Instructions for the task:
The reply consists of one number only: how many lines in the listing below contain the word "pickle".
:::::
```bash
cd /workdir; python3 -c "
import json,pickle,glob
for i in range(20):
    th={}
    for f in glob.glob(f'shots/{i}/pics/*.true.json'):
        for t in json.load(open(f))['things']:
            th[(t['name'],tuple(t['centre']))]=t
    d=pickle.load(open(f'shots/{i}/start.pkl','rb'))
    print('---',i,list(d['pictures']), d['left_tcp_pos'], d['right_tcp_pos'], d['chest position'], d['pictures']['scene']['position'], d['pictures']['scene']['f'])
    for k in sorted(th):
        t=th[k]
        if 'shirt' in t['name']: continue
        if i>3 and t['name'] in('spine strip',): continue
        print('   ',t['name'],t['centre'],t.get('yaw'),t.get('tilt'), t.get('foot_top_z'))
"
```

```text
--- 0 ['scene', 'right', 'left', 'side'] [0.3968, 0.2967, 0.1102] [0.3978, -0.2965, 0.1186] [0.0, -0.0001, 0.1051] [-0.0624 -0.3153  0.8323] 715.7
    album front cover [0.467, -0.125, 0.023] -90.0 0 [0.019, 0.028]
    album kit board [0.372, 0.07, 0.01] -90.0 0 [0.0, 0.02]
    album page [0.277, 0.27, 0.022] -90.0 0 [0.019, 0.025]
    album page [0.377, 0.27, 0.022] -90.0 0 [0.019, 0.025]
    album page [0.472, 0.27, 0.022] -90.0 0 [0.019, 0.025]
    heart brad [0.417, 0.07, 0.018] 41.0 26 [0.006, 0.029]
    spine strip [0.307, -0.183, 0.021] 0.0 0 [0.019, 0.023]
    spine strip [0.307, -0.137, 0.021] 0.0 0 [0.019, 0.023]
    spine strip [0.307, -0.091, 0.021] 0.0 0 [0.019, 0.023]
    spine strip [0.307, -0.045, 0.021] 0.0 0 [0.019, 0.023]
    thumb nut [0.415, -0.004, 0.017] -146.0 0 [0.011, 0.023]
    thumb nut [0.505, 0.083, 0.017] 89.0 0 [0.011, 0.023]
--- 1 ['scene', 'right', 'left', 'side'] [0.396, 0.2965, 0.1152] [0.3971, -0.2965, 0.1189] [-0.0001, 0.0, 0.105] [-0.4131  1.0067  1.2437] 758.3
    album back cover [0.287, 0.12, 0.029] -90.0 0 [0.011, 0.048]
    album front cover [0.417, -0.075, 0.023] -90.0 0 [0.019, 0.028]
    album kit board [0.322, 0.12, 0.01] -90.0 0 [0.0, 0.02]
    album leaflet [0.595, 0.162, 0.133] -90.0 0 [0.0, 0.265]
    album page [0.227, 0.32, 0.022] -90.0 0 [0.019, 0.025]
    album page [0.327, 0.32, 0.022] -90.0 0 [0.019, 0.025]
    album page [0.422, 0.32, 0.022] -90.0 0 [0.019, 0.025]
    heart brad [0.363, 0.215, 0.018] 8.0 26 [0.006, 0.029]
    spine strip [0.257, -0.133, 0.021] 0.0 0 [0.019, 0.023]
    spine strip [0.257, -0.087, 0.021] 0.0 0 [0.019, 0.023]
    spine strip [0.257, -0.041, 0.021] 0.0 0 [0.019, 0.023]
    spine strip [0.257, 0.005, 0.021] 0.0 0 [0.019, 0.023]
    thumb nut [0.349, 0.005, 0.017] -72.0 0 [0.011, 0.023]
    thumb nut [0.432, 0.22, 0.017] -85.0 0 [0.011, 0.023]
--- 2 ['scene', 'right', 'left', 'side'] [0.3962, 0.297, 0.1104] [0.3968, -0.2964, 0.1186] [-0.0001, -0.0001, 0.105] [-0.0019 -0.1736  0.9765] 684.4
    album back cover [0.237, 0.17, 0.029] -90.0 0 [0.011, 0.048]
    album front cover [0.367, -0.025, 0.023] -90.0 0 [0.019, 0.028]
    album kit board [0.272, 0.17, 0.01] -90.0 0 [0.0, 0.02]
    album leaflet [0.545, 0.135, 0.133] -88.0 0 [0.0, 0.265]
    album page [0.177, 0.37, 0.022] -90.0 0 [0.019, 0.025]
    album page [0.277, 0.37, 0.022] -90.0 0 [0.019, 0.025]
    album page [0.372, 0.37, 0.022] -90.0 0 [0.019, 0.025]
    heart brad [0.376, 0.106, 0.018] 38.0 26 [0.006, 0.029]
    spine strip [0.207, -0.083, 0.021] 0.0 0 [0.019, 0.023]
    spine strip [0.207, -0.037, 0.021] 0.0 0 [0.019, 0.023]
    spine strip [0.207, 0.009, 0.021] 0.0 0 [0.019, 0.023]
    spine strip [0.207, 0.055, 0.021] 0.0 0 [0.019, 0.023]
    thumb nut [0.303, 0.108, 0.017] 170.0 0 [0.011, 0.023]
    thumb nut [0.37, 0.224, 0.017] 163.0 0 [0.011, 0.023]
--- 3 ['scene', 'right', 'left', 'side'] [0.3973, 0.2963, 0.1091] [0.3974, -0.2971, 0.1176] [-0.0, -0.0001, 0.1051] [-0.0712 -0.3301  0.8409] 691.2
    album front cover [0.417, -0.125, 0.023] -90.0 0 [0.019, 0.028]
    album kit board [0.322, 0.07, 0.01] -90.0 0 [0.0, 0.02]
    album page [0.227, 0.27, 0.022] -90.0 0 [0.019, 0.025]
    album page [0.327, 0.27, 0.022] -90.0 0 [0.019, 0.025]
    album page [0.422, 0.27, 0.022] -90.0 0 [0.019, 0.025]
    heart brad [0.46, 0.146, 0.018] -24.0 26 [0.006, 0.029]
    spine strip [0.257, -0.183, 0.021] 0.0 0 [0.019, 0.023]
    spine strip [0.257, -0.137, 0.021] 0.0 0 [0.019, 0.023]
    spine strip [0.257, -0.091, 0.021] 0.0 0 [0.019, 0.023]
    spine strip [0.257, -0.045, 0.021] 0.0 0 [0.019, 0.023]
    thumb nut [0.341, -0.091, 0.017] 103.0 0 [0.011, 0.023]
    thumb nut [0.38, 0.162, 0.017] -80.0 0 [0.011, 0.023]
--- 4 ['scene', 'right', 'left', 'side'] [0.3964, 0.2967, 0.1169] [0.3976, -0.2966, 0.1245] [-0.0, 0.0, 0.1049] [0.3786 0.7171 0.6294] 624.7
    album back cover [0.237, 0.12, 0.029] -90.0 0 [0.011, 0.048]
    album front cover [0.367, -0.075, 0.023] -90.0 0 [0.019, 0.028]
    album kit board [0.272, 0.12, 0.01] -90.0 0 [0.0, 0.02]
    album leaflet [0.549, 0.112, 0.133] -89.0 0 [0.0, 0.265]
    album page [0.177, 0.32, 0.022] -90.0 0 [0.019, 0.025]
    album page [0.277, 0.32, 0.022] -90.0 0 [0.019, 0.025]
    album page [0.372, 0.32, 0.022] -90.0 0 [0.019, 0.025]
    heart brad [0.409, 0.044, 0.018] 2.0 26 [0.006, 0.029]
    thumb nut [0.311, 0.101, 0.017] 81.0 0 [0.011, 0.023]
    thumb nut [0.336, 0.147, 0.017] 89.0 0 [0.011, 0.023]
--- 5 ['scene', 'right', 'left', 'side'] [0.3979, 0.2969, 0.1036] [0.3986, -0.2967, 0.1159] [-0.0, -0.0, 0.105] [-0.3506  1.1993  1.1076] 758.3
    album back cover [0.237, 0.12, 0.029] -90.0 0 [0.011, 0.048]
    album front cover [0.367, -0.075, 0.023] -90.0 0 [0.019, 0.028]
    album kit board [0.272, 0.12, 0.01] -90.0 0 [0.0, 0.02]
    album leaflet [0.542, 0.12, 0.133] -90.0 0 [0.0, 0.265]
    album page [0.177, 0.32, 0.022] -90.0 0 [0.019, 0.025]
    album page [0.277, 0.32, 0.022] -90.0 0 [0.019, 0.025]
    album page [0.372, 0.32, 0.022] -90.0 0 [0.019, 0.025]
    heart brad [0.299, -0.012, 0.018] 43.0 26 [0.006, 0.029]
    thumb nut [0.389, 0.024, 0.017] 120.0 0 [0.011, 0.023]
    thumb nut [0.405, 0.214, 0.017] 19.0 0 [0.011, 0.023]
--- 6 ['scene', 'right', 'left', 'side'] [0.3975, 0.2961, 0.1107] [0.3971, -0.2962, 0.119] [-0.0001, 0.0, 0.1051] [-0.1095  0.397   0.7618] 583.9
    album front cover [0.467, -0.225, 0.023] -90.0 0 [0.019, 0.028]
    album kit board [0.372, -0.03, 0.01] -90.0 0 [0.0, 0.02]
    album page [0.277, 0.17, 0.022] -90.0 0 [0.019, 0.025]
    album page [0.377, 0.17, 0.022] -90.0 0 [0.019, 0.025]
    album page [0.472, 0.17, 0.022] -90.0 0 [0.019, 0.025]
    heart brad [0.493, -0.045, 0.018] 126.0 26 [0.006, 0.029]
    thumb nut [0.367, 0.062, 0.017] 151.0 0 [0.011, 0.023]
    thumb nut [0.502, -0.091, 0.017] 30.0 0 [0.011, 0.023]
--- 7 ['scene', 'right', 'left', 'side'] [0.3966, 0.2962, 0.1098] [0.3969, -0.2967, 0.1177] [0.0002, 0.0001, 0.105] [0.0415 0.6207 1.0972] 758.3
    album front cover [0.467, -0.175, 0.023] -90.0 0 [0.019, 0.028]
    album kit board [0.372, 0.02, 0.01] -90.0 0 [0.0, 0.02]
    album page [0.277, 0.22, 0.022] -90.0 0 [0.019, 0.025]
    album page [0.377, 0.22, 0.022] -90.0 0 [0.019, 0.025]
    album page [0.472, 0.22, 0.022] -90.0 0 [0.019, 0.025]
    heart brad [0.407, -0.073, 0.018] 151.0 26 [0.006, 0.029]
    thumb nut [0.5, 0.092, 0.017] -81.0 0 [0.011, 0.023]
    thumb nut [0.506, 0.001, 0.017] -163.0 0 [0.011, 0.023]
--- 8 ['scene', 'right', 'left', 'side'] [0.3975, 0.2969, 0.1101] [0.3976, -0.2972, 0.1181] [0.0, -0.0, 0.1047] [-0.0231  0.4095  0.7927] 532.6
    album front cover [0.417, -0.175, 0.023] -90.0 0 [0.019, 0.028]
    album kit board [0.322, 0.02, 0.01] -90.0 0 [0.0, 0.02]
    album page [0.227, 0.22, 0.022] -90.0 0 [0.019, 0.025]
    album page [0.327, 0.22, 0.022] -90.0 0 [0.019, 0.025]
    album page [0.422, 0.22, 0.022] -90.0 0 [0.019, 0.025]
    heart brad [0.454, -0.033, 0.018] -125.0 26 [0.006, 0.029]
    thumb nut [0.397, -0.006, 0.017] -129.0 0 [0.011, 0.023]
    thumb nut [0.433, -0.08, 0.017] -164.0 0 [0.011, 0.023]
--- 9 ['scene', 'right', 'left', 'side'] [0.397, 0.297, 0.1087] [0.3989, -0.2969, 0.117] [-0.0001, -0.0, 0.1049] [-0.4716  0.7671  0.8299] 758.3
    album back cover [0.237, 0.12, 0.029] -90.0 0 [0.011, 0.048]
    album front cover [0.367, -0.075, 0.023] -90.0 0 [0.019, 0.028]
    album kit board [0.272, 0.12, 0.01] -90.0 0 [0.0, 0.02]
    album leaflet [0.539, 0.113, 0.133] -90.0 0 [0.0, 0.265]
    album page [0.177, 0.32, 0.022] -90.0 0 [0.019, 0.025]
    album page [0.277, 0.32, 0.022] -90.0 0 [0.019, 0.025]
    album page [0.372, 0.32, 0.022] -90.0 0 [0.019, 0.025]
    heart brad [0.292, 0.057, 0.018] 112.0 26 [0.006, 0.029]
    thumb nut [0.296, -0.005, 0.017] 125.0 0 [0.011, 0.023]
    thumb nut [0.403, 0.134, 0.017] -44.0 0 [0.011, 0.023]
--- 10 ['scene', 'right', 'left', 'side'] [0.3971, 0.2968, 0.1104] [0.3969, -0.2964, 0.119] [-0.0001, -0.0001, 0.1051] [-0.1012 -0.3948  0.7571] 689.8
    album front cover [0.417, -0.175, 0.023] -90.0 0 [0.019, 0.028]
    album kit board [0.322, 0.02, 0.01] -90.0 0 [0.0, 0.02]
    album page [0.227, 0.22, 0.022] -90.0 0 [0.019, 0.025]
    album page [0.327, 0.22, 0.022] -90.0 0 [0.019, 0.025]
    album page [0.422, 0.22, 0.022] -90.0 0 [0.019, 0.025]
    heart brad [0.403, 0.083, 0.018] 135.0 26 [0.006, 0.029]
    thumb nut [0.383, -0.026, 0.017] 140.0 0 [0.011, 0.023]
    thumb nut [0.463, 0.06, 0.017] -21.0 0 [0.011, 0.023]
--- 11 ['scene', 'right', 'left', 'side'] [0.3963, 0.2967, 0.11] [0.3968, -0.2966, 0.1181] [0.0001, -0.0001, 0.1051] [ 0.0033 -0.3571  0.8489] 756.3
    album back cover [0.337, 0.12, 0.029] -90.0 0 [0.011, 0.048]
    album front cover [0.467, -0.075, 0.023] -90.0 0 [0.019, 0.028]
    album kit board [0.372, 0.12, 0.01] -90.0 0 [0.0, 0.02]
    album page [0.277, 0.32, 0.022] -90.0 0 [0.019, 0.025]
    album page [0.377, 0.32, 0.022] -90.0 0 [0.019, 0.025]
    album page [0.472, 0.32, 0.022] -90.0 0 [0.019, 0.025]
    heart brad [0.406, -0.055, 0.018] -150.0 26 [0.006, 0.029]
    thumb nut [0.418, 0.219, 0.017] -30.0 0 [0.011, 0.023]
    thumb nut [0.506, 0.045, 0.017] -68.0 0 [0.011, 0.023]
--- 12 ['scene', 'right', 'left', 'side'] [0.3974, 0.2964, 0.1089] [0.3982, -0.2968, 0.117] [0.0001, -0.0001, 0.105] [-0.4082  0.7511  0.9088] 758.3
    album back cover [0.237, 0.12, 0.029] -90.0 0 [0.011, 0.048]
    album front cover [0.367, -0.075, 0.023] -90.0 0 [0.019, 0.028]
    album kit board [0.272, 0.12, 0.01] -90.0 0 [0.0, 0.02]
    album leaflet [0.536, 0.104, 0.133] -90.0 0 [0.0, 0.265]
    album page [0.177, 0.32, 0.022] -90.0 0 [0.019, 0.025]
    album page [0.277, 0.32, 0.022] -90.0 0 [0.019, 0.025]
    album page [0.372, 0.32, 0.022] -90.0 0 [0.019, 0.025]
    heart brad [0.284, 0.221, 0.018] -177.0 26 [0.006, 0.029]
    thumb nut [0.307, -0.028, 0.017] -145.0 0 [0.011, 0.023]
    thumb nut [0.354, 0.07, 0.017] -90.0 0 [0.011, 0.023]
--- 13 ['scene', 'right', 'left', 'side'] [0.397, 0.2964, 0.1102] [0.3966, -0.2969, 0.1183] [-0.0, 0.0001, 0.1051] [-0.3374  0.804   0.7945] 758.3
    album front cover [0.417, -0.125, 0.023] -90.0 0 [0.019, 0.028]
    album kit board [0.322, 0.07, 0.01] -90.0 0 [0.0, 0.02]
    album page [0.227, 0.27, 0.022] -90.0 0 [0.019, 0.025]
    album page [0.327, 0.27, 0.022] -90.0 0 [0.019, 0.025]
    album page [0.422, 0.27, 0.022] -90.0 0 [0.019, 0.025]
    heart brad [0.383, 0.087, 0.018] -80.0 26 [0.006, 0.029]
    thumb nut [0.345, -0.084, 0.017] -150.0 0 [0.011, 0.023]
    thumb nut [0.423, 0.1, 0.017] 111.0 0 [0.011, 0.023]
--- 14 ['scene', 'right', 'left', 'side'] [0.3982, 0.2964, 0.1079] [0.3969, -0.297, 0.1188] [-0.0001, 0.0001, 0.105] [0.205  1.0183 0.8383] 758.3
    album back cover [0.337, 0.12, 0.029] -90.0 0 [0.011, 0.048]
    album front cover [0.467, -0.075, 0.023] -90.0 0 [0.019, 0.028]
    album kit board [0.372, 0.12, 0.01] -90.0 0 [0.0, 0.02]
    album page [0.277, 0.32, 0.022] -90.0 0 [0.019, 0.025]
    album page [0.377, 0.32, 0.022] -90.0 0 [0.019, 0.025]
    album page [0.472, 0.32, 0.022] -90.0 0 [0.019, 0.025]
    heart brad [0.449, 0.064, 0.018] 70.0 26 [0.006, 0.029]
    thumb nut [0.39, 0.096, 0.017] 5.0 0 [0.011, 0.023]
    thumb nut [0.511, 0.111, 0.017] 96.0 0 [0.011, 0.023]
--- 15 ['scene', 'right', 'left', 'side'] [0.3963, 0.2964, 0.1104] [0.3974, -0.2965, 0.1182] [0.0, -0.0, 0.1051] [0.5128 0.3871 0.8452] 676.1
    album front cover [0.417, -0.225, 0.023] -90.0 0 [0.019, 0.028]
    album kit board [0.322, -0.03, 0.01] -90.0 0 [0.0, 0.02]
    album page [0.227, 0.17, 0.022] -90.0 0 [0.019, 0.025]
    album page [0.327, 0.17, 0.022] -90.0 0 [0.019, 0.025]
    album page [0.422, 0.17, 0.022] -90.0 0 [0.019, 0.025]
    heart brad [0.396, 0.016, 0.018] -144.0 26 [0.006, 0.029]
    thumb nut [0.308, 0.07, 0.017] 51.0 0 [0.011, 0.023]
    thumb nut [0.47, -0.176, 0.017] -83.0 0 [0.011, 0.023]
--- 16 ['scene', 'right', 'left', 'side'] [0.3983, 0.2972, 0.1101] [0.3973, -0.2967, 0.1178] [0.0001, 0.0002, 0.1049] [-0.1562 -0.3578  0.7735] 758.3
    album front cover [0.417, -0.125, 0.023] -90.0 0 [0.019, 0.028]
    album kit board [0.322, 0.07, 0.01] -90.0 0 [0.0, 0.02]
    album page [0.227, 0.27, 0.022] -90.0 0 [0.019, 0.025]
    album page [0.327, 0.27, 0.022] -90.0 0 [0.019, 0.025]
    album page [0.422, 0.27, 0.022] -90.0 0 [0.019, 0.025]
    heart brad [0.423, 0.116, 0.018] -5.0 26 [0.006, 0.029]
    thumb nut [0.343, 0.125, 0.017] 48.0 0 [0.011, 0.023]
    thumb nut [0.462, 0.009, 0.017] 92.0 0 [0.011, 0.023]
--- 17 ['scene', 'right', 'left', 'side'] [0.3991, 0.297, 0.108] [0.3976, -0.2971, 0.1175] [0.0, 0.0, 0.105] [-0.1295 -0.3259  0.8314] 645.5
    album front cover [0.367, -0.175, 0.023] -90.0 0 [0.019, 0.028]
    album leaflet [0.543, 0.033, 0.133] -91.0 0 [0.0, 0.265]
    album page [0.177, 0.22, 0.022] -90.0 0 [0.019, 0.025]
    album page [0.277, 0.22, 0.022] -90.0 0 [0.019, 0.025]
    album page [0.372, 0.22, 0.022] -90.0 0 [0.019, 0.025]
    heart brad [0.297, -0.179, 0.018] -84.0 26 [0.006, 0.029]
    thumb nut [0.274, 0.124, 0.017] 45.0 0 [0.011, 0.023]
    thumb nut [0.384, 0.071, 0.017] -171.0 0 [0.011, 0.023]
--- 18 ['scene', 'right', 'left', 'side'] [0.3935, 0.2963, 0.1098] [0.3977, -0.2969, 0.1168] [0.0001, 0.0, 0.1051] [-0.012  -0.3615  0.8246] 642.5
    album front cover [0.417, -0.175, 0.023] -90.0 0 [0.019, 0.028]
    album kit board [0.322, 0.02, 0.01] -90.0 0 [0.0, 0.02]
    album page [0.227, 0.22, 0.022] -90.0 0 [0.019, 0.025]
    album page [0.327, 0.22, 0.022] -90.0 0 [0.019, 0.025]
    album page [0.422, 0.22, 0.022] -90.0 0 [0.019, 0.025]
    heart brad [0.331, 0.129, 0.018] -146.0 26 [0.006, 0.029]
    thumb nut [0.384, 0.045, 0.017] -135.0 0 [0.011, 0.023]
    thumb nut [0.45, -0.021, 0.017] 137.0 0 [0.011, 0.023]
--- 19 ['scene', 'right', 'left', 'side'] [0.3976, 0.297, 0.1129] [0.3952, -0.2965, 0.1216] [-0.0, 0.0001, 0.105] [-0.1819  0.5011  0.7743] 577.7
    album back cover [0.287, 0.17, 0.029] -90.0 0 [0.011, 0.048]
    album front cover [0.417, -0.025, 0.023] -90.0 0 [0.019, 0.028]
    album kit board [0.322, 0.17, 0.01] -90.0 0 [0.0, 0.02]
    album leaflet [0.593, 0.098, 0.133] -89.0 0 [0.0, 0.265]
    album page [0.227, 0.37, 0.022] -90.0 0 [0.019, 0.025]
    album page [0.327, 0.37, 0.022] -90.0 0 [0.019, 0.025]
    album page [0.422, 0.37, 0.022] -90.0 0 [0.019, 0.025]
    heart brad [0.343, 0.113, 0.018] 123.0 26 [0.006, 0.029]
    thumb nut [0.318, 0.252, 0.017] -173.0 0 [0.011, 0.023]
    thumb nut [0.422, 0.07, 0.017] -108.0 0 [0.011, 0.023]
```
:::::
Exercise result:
2